Complete step-by-step solution
Let us represent the triangle from the given details of the question. From the question, we were given that ABC is a right-angled triangle with \[AC=65cm\] , \[\angle B=90{}^\circ \] and \[r=7cm\].
We know that if A, B, and C are angles of a triangle and a, b and c are the lengths of the sides of a triangle and R is the circumradius then \[\dfrac{a}{\sin A}=\dfrac{b}{\sin B}=\dfrac{c}{\sin C}=2R\].
Now we will apply sine rule for the triangle ABC, then we get
\[\dfrac{a}{\sin A}=\dfrac{65}{\sin 90}=\dfrac{c}{\sin C}=2R.....(1)\]
From equation (1), we can write
\[\begin{align}
& \Rightarrow \dfrac{65}{\sin 90}=2R \\
& \Rightarrow 2R=65 \\
& \Rightarrow R=\dfrac{65}{2}....(2) \\
\end{align}\]
We know that the angles of a triangle is equal to \[180{}^\circ \].
So, we can write
\[\begin{align}
& \Rightarrow \angle A+\angle B+\angle C=180{}^\circ \\
& \Rightarrow \angle A+90{}^\circ +\angle C=180{}^\circ \\
& \Rightarrow \angle A+\angle C=90{}^\circ \\
& \Rightarrow \angle A=90{}^\circ -\angle C.....(3) \\
\end{align}\]
We know that if r is inradius of a triangle, A, B and C are angles of a triangle and R is circumradius of a circle then \[r=R\left[ \cos A+\cos B+\cos C-1 \right]\].
Now we will apply this formula for the triangle ABC, then we get
\[\Rightarrow r=R\left[ \cos A+\cos B+\cos C-1 \right].....(4)\]
Now let us substitute equation (1), equation (2) and equation (3) in equation (4), then we get
\[\Rightarrow r=\left( \dfrac{65}{2} \right)\left[ \cos A+\cos 90+\cos \left( 90-A \right)-1 \right]\]
We know that \[\cos \left( 90-A \right)=\sin A\].
So, now we will write
\[\Rightarrow r=\left( \dfrac{65}{2} \right)\left[ \cos A+\operatorname{sinA}-1 \right]\]
We know that \[r=7cm\]. So, we will write
\[\begin{align}
& \Rightarrow \dfrac{14}{65}=\cos A+\operatorname{sinA}-1 \\
& \Rightarrow \cos A+\sin A=1+\dfrac{14}{65} \\
& \Rightarrow \cos A+\sin A=\dfrac{79}{65}.......(5) \\
\end{align}\]
Now we will square equation (5) on both sides, then we get
\[\Rightarrow {{\left( \cos A+\operatorname{sinA} \right)}^{2}}={{\left( \dfrac{79}{65} \right)}^{2}}\]

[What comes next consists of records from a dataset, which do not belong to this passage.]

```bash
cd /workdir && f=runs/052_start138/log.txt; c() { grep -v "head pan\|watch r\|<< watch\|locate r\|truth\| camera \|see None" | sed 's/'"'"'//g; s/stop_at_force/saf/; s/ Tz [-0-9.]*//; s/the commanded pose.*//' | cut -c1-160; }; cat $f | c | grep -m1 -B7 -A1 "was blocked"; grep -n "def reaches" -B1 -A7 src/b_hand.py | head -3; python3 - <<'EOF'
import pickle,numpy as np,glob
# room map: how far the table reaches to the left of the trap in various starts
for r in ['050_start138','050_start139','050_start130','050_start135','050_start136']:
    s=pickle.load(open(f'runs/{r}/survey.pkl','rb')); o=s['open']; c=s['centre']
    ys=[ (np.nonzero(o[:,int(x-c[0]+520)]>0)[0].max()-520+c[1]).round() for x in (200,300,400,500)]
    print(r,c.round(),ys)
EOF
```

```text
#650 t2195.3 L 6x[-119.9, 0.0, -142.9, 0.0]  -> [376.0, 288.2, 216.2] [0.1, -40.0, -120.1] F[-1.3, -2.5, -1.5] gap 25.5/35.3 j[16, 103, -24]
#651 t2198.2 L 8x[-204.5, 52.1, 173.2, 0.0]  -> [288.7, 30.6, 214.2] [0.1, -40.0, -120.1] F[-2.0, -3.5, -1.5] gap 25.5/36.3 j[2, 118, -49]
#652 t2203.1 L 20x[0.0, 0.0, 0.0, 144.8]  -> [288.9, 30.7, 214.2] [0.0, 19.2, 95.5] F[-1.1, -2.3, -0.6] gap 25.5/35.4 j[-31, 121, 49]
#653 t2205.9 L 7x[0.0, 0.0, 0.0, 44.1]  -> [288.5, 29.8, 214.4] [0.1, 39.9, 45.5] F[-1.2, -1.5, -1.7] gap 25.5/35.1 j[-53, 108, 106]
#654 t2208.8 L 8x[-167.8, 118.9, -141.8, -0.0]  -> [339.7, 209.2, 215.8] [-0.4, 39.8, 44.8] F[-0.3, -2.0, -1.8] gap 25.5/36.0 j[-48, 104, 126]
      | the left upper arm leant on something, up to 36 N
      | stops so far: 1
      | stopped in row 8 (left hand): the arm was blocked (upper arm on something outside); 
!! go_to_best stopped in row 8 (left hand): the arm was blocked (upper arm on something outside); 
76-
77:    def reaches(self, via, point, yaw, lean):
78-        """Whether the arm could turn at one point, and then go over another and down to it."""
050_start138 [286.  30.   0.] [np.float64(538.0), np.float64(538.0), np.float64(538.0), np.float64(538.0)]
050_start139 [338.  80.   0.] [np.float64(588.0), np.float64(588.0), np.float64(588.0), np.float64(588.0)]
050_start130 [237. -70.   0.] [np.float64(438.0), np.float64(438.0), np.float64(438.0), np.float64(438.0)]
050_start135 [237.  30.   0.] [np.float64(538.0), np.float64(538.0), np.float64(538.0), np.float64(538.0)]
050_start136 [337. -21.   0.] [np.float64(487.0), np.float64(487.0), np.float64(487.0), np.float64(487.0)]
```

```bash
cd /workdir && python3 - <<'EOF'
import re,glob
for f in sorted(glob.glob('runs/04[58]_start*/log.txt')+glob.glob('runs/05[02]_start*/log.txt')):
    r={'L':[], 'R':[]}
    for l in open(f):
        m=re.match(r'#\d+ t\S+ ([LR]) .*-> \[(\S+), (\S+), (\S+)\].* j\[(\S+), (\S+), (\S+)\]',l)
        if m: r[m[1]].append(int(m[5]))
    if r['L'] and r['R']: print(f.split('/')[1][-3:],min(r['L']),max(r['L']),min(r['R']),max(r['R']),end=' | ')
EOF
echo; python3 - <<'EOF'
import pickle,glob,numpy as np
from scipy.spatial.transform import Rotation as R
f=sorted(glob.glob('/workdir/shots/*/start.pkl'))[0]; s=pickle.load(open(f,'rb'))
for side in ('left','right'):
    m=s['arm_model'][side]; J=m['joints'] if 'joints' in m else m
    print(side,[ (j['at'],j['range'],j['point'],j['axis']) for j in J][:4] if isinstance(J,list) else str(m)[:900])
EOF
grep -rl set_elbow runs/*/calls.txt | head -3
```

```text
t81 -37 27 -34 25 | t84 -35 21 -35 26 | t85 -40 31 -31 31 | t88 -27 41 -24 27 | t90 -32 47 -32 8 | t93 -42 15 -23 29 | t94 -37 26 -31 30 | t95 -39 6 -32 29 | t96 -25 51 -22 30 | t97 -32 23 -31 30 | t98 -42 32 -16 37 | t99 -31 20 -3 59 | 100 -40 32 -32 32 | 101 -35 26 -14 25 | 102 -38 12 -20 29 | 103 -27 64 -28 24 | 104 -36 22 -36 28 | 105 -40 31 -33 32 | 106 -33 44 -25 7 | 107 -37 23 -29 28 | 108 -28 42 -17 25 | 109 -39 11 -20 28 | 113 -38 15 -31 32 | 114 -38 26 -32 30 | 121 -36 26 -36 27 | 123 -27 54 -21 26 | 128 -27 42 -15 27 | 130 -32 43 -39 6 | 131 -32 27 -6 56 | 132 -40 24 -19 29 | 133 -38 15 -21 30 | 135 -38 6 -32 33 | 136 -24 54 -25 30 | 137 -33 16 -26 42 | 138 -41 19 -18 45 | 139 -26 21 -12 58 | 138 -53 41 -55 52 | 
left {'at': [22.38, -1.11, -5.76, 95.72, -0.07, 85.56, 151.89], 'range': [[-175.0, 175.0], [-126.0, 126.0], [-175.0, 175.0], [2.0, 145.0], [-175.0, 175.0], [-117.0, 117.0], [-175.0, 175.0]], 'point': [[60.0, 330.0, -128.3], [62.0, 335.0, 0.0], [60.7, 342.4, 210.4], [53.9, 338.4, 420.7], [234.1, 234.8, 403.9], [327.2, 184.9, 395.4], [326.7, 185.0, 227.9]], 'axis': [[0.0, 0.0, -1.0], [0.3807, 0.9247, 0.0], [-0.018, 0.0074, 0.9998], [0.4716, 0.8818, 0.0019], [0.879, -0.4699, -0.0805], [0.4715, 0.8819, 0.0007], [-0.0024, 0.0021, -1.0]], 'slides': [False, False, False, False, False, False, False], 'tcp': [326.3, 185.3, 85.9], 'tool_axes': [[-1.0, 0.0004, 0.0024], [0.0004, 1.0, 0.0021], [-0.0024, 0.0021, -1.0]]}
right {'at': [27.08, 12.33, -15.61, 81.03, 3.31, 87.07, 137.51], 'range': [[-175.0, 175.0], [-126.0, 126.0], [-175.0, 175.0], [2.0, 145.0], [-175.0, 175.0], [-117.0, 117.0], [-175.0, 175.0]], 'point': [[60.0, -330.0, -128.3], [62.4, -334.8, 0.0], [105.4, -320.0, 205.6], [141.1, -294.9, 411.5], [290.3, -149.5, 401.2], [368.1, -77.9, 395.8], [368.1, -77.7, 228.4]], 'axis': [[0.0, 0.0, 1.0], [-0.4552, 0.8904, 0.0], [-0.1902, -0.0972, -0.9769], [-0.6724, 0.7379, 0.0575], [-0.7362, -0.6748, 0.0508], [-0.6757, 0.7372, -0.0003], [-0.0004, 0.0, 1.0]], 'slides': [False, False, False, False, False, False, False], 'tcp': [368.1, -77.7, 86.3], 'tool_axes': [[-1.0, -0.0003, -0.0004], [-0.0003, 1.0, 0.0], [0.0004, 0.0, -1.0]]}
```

We know that \[{{\left( a+b \right)}^{2}}={{a}^{2}}+{{b}^{2}}+2ab\]
\[\Rightarrow {{\cos }^{2}}A+{{\sin }^{2}}A+2\operatorname{sinAcosA}={{\left( \dfrac{79}{65} \right)}^{2}}\]
We know that \[\sin 2A=2\sin A\cos A\].
\[\Rightarrow {{\cos }^{2}}A+{{\sin }^{2}}A+\sin 2A={{\left( \dfrac{79}{65} \right)}^{2}}\]
We know that \[{{\cos }^{2}}A+{{\sin }^{2}}A=1\].
\[\Rightarrow 1+\sin 2A={{\left( \dfrac{79}{65} \right)}^{2}}\]
\[\begin{align}
& \Rightarrow \sin 2A={{\left( \dfrac{79}{65} \right)}^{2}}-1 \\
& \Rightarrow \sin 2A=\dfrac{{{\left( 79 \right)}^{2}}-{{\left( 65 \right)}^{2}}}{{{\left( 65 \right)}^{2}}}.....(6) \\
\end{align}\]
We know that if A, B and C are angles of a triangle and \[\Delta \] is the area of the triangle, then
\[\Delta =2{{R}^{2}}\sin A\operatorname{sinC}\].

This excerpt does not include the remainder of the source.